Churches: Constitutionally non-taxable or exempt?

Churches were always considered non-taxable due to the First Amendment recognition of free exercise before the 1950s and 1960s, when Senator Johnson pushed religious clauses into the tax code and like magic, like always, another government law created a total new industry of accountants and lawyers to show pastors and churches how to get exemptions from taxes that they did not owe in the first place.

A few IRS officials were amazed that religious institutions were so dumb as to run to beg exemptions from the IRS from taxes they were not subject to in the first place.

The idea is that a truly mutual separation of church and state will not subject the free exercise to the whims or confiscations of the state.

That was one of the reasons Thomas Jefferson insisted in the Virginia constitution on banning ANY state recognition of ANY religious organization, meaning granting incorporation was banned for churches.

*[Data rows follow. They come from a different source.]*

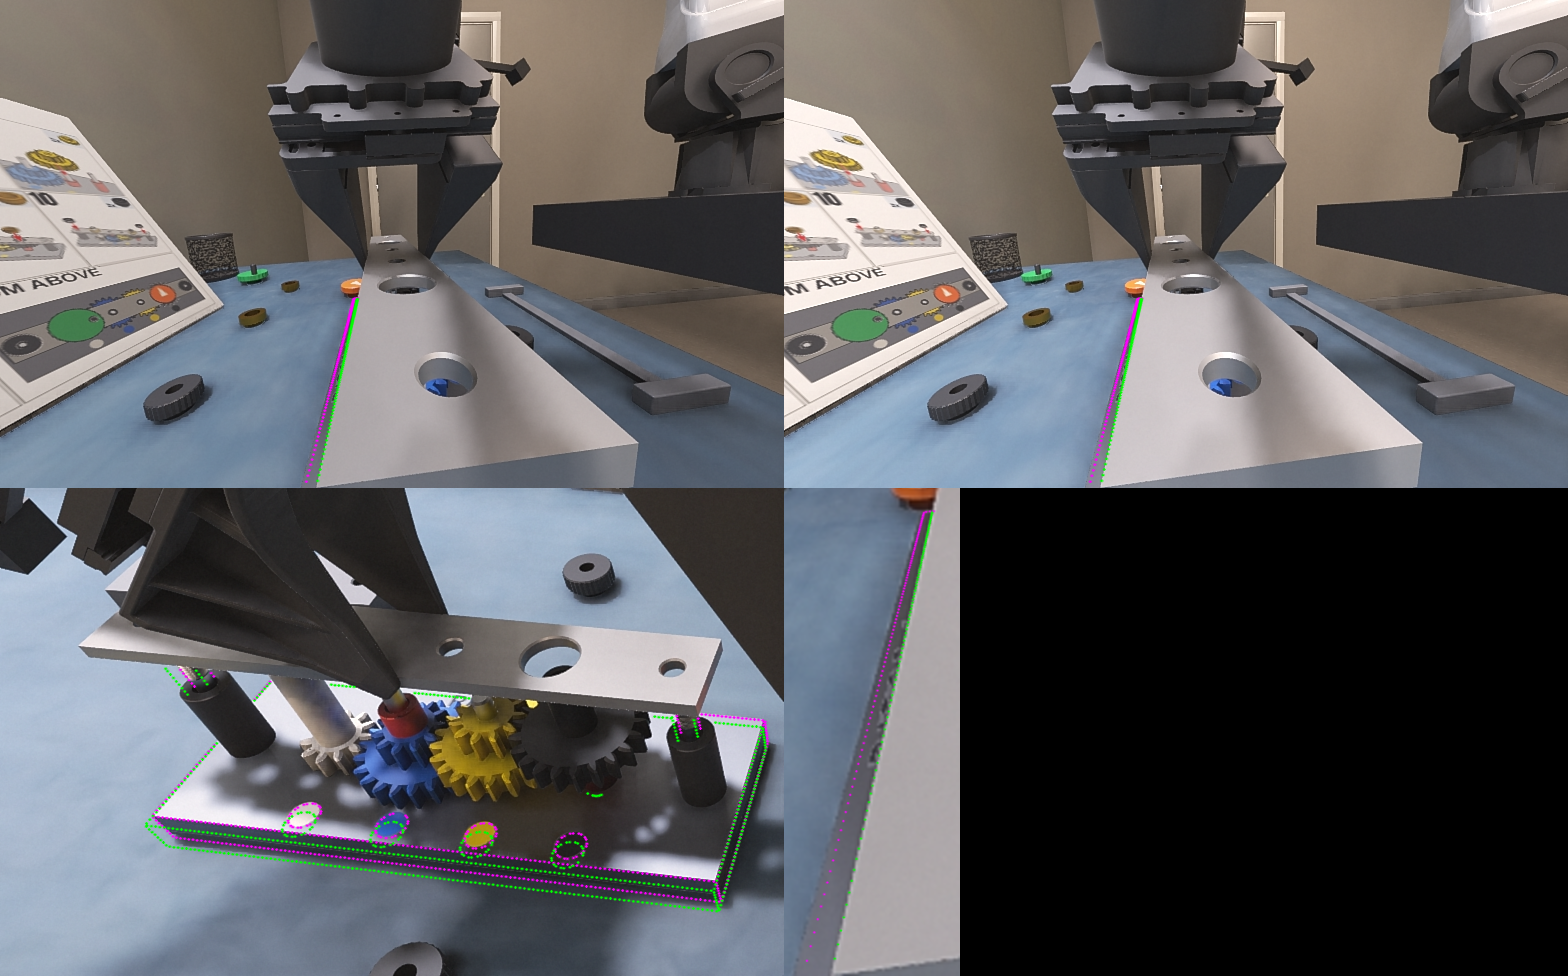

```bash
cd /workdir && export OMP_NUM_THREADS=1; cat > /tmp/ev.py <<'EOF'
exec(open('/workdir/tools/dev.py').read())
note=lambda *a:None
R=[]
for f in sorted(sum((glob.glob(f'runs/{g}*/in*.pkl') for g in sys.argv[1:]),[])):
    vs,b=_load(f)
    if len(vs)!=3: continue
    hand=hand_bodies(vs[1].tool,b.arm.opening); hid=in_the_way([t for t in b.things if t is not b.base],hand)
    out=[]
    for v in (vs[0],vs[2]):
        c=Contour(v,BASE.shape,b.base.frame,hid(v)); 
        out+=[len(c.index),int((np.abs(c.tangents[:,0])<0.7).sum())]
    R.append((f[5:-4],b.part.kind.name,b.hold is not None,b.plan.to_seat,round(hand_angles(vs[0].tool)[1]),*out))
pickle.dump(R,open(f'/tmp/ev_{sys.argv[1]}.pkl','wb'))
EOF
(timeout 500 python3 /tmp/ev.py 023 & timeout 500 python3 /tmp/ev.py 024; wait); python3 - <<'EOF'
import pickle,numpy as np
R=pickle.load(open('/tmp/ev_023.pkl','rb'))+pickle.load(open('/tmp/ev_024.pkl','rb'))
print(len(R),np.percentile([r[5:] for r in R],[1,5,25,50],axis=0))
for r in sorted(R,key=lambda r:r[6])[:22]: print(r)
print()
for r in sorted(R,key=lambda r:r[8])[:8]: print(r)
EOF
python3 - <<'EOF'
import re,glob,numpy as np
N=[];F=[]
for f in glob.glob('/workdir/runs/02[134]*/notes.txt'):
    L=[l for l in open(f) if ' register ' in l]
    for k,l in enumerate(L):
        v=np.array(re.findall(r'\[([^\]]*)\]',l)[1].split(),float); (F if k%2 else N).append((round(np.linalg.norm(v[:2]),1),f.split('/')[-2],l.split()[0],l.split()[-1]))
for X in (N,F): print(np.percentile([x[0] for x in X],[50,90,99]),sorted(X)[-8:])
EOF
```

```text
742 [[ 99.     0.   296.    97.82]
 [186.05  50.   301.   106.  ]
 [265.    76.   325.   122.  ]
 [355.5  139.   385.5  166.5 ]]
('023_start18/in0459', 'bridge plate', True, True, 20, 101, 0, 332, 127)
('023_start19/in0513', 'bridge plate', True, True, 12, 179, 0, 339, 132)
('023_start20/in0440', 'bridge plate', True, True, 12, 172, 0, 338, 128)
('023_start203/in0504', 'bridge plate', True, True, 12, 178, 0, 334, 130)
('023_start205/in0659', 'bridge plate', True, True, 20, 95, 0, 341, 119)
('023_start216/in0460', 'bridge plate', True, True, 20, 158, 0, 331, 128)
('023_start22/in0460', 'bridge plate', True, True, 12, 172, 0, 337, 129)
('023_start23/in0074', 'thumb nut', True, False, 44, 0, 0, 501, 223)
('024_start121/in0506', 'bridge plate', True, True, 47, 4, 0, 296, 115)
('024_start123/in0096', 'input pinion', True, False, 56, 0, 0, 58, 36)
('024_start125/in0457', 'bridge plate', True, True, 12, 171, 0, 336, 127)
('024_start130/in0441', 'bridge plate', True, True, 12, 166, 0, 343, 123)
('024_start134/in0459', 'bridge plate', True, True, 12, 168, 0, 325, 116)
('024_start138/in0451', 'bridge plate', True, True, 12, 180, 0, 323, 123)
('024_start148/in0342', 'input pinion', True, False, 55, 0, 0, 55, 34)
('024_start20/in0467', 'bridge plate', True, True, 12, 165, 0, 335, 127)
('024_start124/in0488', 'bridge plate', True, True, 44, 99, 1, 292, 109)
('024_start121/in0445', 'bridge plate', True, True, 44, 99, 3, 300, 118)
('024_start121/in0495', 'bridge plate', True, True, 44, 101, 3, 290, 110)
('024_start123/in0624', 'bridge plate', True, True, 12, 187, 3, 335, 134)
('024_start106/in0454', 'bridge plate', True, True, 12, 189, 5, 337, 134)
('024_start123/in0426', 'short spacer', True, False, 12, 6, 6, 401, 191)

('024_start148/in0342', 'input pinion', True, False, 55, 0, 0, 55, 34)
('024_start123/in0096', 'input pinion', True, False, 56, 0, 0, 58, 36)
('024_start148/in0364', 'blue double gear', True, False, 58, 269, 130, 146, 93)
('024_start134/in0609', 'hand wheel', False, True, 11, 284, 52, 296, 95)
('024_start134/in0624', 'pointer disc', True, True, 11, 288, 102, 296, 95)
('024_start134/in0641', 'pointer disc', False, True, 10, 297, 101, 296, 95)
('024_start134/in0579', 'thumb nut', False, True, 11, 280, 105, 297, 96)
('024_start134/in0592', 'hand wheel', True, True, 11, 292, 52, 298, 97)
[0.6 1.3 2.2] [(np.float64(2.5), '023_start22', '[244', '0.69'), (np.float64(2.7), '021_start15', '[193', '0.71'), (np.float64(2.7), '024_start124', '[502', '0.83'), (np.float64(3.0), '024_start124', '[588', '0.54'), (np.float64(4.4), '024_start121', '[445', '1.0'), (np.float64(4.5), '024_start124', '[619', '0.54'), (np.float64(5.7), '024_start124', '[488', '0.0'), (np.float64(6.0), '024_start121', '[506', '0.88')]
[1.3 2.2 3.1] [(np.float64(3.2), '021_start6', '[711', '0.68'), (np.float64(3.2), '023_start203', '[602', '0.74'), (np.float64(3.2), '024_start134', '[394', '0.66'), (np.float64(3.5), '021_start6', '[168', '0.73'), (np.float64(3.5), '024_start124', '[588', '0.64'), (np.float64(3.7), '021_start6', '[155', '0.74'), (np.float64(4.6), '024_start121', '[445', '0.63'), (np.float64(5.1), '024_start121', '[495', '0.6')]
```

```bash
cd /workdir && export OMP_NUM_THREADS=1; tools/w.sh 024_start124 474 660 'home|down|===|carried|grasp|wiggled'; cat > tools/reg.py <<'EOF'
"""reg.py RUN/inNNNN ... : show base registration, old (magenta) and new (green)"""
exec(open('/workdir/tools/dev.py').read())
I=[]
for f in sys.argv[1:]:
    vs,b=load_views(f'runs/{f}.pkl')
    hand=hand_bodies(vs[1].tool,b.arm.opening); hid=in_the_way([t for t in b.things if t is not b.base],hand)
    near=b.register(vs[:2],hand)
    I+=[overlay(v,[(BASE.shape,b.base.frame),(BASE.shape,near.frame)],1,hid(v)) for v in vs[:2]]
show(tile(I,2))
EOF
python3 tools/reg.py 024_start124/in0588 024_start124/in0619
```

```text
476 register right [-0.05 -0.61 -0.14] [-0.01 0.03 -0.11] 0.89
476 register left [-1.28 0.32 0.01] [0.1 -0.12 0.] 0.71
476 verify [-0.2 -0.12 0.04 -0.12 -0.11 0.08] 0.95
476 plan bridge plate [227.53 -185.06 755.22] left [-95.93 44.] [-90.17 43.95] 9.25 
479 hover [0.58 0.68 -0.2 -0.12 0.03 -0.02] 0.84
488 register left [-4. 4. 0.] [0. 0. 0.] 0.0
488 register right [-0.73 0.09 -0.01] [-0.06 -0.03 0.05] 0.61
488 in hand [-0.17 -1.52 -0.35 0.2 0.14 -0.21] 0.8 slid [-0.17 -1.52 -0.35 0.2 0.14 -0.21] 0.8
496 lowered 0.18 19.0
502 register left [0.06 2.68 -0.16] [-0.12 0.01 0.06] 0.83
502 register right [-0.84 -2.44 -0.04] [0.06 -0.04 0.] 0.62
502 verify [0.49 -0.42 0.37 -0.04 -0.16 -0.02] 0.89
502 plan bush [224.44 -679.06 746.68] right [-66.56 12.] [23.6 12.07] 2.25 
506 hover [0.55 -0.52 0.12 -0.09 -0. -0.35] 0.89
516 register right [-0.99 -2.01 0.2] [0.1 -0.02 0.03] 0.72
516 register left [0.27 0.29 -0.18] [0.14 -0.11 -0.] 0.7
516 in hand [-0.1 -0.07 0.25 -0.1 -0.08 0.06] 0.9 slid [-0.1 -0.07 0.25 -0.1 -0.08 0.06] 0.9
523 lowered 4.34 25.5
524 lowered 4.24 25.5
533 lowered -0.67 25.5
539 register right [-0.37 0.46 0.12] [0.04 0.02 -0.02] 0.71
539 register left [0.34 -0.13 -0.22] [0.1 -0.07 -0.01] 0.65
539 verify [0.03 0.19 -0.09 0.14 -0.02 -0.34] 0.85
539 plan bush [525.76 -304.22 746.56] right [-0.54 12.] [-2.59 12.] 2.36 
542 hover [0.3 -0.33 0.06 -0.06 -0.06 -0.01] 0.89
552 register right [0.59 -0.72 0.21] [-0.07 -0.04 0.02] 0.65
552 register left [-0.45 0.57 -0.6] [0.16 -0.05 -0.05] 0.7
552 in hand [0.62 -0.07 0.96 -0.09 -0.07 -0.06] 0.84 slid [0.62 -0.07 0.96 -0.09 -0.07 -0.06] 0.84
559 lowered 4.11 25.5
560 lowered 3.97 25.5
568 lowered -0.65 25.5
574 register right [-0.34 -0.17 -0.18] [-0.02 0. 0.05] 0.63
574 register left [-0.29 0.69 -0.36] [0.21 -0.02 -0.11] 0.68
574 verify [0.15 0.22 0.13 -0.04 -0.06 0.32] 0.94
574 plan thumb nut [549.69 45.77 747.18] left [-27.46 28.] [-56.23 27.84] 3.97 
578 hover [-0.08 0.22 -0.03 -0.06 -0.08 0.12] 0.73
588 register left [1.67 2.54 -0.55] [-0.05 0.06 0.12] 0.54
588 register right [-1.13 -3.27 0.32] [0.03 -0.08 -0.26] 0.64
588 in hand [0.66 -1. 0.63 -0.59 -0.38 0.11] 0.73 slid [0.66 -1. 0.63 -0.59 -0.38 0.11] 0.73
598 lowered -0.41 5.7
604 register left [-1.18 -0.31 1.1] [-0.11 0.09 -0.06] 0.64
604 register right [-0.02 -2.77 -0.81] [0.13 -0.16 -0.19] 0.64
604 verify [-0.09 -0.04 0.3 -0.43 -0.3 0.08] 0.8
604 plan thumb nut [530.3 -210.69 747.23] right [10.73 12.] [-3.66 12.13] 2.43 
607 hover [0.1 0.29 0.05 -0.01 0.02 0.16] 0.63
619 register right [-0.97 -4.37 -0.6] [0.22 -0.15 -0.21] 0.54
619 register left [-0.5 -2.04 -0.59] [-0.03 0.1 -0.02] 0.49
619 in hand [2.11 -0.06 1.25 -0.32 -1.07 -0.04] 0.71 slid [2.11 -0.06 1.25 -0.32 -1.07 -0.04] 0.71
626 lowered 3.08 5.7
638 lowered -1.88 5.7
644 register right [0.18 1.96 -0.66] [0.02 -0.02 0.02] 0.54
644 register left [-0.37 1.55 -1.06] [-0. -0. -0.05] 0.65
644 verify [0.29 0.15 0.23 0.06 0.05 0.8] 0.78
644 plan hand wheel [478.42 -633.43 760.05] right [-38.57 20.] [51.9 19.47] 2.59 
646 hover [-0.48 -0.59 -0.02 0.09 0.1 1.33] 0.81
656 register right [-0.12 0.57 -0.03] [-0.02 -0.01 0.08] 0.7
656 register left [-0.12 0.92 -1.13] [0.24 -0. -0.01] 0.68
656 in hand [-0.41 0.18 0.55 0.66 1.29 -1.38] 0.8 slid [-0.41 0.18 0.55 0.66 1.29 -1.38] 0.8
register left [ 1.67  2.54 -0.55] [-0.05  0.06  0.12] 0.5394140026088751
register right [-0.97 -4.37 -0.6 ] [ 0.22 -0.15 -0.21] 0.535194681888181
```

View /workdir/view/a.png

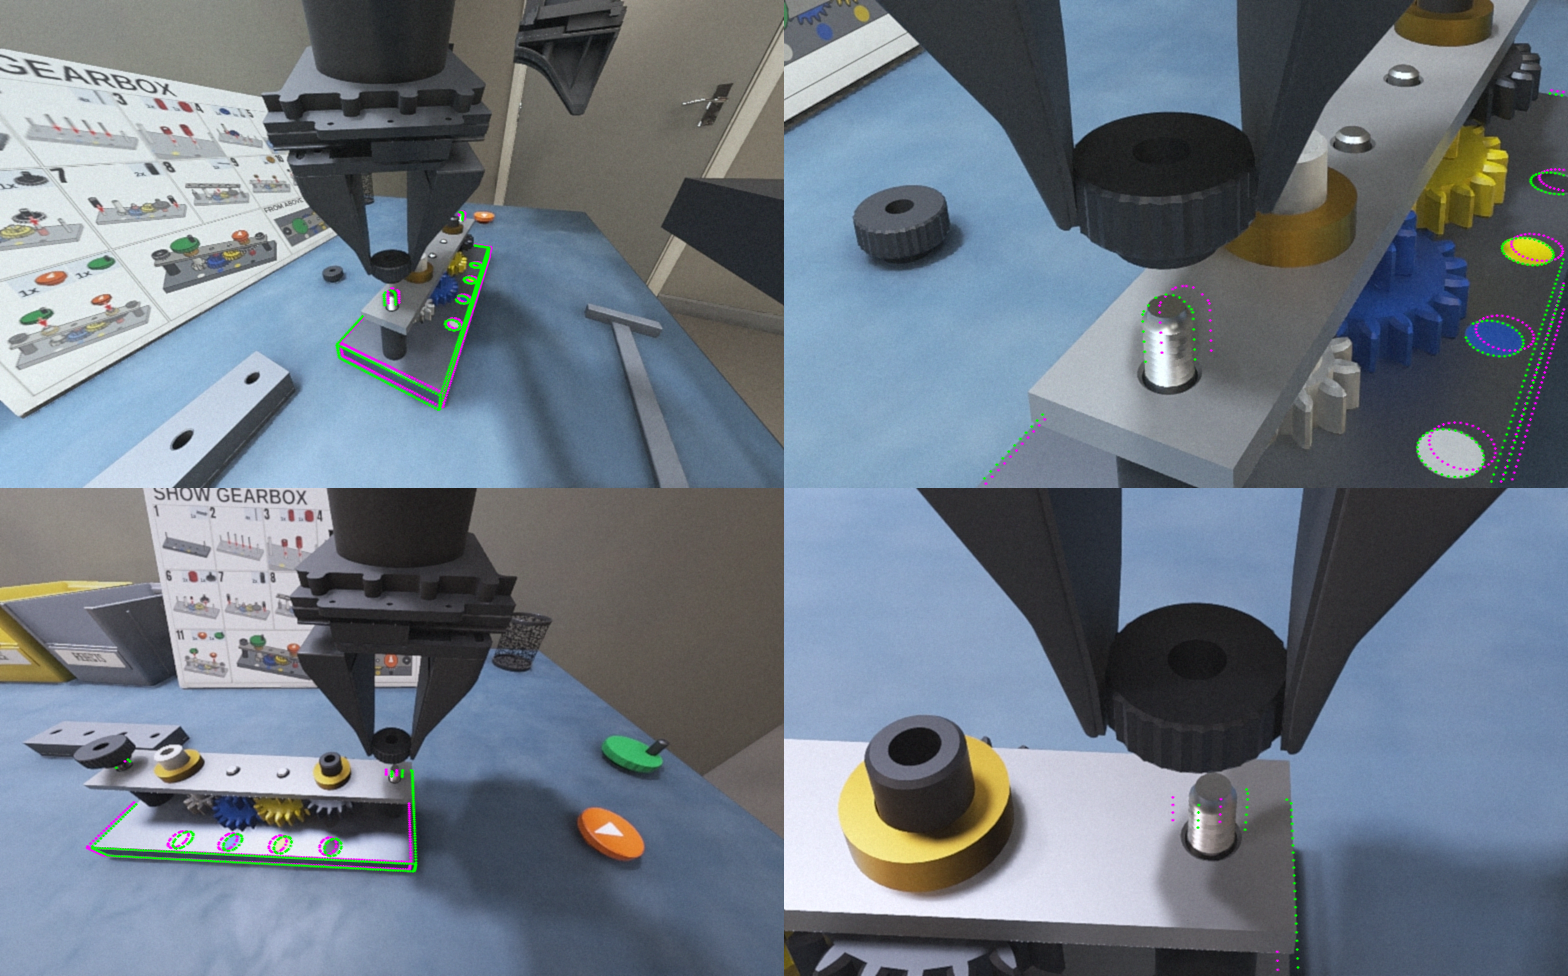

Jerry Fallwell, eager to subject the church under the thumb of the state, filed a lawsuit demanding Virginia allow his church to get a corporate charter, and the state was all too eager to make his religion a subject under the state.

I cannot stand it when I hear a pastor say he’s marrying people “by the authority vested in me by the state of…” Marriage is no business of any state, really.

That’s the problem with trying to enforce Christian doctrines with enforced laws. It gets turned on its head against them eventually.